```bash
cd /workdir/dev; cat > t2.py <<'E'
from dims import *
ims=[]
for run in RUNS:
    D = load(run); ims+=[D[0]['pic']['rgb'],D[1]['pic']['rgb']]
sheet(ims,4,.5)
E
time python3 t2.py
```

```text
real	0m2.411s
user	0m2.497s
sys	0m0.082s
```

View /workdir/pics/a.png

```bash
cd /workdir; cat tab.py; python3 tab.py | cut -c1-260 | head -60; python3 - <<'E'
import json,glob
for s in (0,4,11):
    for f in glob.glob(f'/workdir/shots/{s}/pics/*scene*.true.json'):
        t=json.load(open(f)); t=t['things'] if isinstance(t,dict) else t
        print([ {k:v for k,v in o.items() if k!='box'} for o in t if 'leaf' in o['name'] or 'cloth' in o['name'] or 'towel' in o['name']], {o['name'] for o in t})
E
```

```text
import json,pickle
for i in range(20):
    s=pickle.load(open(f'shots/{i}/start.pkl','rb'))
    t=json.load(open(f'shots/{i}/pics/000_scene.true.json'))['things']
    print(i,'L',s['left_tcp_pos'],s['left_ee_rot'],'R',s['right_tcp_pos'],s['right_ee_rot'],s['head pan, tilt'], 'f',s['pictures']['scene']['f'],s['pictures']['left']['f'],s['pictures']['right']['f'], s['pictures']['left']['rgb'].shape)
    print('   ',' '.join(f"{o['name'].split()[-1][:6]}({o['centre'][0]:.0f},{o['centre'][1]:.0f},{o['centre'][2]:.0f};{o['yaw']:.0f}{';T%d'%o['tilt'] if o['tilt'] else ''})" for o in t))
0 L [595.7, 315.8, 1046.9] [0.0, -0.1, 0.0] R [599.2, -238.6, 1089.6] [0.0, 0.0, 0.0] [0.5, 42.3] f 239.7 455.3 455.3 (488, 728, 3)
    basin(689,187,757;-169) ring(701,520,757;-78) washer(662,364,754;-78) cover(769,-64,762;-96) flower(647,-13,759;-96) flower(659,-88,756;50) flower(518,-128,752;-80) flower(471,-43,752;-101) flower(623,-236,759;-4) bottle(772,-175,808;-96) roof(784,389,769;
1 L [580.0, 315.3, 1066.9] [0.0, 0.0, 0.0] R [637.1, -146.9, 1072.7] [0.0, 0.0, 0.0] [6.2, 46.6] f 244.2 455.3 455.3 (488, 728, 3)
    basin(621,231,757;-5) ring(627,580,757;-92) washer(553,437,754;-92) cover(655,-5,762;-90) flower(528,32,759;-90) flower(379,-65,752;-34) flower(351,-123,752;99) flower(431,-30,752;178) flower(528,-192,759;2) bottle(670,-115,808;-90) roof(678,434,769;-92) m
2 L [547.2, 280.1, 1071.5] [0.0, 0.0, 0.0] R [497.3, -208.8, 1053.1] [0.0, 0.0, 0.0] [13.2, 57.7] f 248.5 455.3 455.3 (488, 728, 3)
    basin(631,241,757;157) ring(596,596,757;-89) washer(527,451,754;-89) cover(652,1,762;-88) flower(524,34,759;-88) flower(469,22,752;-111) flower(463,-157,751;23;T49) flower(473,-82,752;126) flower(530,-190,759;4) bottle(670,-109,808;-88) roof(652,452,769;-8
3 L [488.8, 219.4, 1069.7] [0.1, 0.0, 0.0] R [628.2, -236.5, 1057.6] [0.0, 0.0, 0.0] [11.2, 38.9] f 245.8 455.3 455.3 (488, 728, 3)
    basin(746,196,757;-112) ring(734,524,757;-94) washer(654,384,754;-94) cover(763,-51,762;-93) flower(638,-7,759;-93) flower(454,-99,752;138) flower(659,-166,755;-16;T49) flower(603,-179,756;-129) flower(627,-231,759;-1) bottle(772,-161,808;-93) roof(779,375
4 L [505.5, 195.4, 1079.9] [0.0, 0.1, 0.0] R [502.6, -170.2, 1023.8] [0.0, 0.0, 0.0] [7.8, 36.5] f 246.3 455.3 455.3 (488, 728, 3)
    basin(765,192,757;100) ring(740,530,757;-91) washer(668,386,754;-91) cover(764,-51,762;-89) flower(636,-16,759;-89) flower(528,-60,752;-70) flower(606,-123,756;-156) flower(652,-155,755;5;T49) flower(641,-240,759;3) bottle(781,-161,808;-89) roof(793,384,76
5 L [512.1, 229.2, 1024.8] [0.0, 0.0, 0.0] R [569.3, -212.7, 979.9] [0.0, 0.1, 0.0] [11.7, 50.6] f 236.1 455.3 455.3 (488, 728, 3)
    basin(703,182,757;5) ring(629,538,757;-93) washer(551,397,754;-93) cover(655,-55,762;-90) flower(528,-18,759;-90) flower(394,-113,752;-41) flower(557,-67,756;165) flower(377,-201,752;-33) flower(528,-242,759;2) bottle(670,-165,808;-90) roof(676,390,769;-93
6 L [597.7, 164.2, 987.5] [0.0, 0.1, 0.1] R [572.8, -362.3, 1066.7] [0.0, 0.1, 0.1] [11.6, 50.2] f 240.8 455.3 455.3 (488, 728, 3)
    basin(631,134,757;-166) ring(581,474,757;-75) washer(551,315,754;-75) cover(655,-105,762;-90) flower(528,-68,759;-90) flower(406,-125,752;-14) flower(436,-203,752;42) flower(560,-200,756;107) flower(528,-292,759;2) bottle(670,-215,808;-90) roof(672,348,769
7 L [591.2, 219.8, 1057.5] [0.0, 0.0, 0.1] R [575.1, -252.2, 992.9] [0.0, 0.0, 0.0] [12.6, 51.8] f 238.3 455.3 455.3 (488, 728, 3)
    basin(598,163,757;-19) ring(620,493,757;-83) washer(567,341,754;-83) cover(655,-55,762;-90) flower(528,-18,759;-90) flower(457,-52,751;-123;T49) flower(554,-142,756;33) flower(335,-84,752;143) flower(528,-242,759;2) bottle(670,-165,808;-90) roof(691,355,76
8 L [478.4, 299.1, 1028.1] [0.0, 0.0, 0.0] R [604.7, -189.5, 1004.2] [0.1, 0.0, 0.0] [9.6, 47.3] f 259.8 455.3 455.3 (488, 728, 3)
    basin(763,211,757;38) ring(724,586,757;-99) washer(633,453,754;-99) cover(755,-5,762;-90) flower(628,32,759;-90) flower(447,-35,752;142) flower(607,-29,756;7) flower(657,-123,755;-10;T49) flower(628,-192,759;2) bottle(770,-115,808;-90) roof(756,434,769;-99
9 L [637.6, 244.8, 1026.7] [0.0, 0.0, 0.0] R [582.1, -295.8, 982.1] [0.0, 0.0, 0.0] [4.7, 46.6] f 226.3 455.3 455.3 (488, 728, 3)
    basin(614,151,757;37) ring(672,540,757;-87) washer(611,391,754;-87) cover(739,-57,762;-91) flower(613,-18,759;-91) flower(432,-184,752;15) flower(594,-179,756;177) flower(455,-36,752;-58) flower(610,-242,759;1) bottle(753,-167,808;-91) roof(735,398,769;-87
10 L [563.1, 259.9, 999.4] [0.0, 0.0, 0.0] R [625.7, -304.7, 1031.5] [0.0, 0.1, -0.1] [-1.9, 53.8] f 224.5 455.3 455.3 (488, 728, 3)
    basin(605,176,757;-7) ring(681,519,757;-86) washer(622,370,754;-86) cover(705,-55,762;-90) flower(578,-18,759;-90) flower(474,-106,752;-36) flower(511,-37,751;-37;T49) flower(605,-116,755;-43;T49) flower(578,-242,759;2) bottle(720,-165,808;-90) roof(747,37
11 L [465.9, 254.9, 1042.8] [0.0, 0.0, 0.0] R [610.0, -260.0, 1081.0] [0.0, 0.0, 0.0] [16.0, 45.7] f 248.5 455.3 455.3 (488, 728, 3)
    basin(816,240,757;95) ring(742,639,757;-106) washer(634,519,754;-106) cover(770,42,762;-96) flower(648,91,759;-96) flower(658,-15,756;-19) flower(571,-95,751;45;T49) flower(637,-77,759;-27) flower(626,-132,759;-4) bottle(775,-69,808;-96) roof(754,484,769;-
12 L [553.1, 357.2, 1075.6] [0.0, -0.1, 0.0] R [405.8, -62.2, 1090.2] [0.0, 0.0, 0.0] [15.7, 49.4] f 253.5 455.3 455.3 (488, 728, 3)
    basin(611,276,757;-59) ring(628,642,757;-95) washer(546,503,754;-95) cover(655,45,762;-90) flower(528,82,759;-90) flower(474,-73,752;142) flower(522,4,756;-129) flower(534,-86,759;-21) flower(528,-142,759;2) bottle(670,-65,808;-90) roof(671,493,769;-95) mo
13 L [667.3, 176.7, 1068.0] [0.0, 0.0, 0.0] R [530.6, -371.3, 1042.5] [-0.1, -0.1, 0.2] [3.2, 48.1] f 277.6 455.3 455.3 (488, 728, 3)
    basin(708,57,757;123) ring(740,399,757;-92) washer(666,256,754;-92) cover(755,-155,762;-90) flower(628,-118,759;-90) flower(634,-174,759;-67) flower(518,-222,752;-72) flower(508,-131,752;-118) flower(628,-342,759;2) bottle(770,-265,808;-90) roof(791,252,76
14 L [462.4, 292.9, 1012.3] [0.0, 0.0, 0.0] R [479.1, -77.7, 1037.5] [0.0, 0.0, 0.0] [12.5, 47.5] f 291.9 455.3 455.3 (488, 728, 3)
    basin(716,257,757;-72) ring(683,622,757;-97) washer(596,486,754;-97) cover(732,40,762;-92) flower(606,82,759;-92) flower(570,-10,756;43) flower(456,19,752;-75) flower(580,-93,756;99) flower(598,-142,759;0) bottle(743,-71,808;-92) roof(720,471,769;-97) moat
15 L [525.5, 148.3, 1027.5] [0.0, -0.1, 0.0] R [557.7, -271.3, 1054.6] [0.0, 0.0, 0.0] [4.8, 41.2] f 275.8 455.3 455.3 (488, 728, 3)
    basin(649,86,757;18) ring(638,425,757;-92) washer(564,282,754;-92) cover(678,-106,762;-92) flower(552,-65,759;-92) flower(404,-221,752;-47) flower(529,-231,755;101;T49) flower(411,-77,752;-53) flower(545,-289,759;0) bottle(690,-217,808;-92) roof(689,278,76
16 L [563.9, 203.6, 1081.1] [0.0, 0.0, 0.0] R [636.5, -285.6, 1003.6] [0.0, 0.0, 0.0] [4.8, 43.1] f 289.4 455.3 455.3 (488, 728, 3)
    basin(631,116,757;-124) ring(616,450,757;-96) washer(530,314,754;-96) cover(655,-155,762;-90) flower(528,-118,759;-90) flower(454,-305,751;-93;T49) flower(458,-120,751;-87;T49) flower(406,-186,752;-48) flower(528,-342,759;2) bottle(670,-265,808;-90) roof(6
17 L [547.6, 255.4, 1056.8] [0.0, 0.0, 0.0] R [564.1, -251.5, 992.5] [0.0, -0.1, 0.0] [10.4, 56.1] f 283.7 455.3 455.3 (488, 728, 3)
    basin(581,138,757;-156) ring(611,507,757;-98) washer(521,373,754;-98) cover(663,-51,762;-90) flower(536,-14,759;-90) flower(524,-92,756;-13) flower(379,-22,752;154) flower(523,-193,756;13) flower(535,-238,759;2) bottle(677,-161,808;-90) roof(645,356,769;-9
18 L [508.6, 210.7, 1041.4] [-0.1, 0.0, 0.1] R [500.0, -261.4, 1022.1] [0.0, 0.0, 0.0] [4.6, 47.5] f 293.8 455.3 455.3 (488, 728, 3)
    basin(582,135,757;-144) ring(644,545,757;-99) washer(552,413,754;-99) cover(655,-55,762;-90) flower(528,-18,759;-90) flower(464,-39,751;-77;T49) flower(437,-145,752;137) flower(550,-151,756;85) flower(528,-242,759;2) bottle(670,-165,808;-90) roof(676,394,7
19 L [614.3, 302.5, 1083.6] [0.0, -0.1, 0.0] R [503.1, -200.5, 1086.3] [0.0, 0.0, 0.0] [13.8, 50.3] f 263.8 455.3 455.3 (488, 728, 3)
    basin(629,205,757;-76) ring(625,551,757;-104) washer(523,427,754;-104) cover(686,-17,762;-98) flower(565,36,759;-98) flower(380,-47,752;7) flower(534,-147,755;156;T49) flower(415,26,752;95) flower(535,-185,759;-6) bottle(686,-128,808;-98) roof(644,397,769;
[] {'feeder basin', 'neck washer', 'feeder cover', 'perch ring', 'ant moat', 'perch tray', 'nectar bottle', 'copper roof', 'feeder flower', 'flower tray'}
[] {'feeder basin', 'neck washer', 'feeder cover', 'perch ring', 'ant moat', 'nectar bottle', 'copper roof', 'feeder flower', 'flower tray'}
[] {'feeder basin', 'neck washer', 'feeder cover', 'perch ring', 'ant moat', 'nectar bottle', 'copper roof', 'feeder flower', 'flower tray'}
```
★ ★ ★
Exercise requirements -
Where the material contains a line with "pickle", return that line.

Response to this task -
import json,pickle
    s=pickle.load(open(f'shots/{i}/start.pkl','rb'))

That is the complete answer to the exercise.